The Railway Conspiracy

Image of The Railway Conspiracy (A Dee and Lao Mystery)
Author(s): 
Release Date: 
April 1, 2025
Publisher/Imprint: 
Soho Crime
Pages: 
304
Reviewed by: 

“fun, a dizzy mashup of genres: detective fiction, political intrigue, martial arts combat, with some humor thrown in. . . . highly entertaining.”

The real Di Renjie was a county magistrate of the Tang Court (in power from 618–907) who became the subject of an 18th century Chinese mystery novel, Di Goong An. That novel was discovered in an antiquarian bookstore by Robert van Gulik, a fascinating Dutch Sinologist and statesman.

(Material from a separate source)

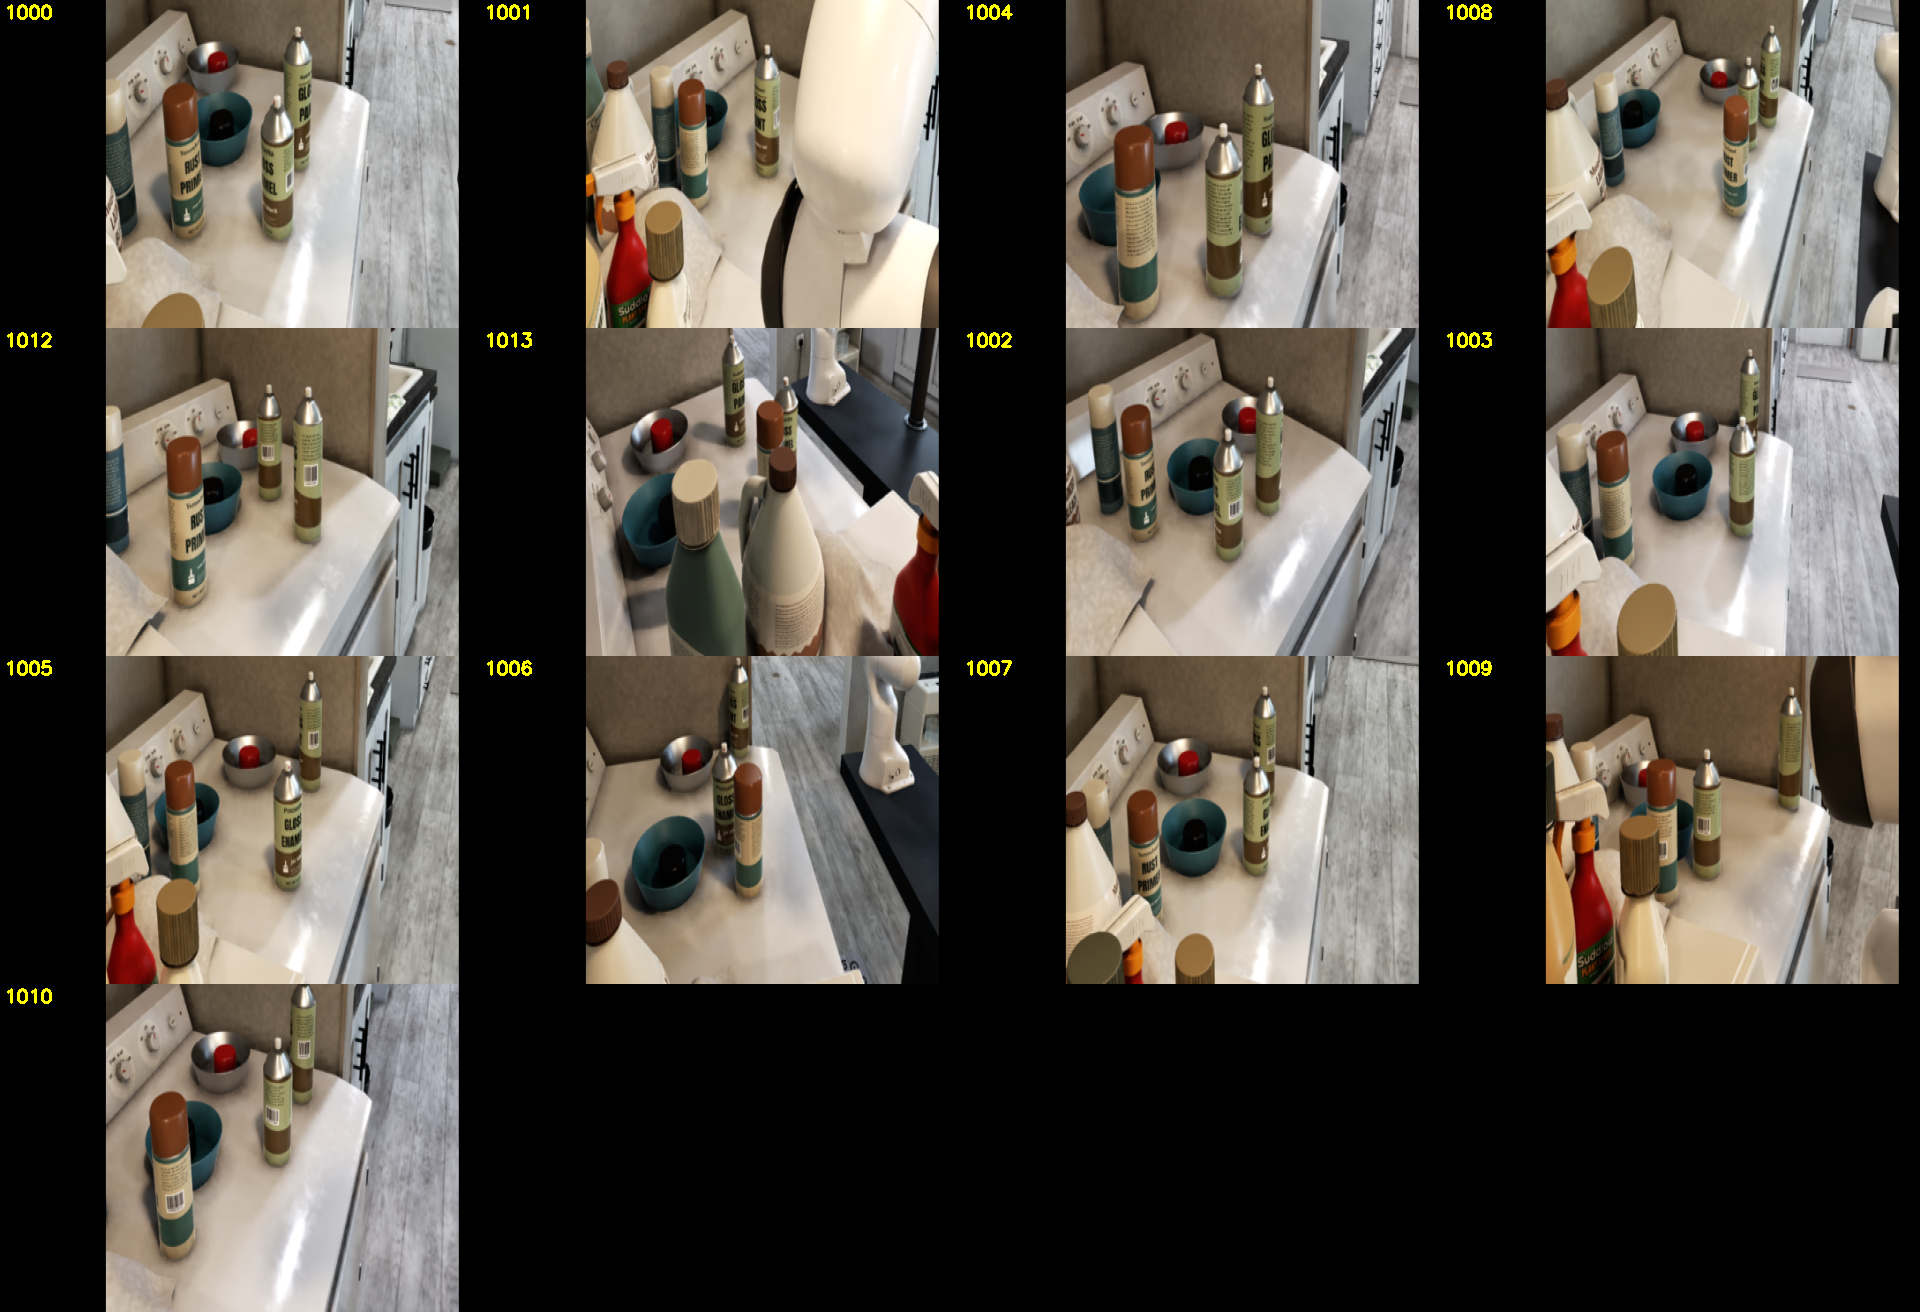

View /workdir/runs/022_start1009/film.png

Van Gulik translated the book into English, then decided to write his own ten Judge Dee novels during the 1950s and 1960s. Since the success of van Gulik’s works, other authors have tried to keep Judge Dee alive. French novelist Frédéric Lenormand’s 19 Judge Dee novels have not been translated into English. The great Chinese-born American mystery writer Qiu Xialong has recently brought Judge Dee back to life in his novel In the Shadow of the Empire (2021).

John Shen Yen Nee and S.J. Rozan’s Judge Dee Is quite different from the scholarly Dee of earlier novels. S.J. Rozan is known for her Lydia Chin and Bill Smith mysteries, set in present New York City. John Shen Yen Nee has spent much of his life as an executive at D.C. Comics and, later, Marvel Comics. Their Judge Dee operates in London in the 1920s and is a master of disguise and martial arts. His is accompanied on his crime solving forays by a young scholar, Lao She, who, like Sherlock Holmes’ Dr. Watson, narrates.

In this, the second of Nee and Rozan’s novels, Dee is at first sent to recover a “dragon taming” mace to its rightful owner, the glamorous, brilliant Madame Wu. He is aided by Lao She and the rest of Dee’s motley crew: Jimmy, a cockney pickpocket, and Sergeant Hoong, a former policeman who now owns a tea shop.

The first sentence of The Railway Conspiracy is “It seems every tale of. Dee Ren Jie begins with a fight.” The battle between Dee’s odd foursome and a giant Russian and a wiry Japanese fighter and their henchmen is the first of a series of elaborate skirmishes that show Dee’s prowess at martial arts. The reader can almost imagine the “BAM,” “POW,” and “THWACK” of comic book captions emblazoned on the page. Dee has appeared at this brawl in a bizarre, frightening disguise that he dons for a number of these battles. Such flying exhibitions of martial arts are better seen than read. A Chinese-produced Judge Dee Netflix series, set in the era of the original novels, gives the magistrate plenty of thrilling fight scenes that would shock Dee’s original creators. 

Why is our Chinese judge hired by a Chinese businesswoman battling a Russian and a Japanese? The elaborate plot of The Railway Conspiracy involves political coups involving all three countries being coordinated out of London. The goal is to restore non-communist autocrats to power in the three countries. As Dee tries to unravel the complicated plot, murders and explosions rock the foggy city. Dee and his band, which expands to include a young woman with Ninja skills and a wily dog, try to avert a geopolitical nightmare.

Lao is an excellent Dr. Watson-like narrator. His creators have given him a clever way to tell the reader what he experienced and what is going on elsewhere that is recounted to him. Dee’s switching of personae strains credibility, but The Railway Conspiracy is meant to becfun, a dizzy mashup of genres: detective fiction, political intrigue, martial arts combat, with some humor thrown in. Judge Dee meets Sherlock Holmes meets kung fu movies with some history holding it together. The result is highly entertaining.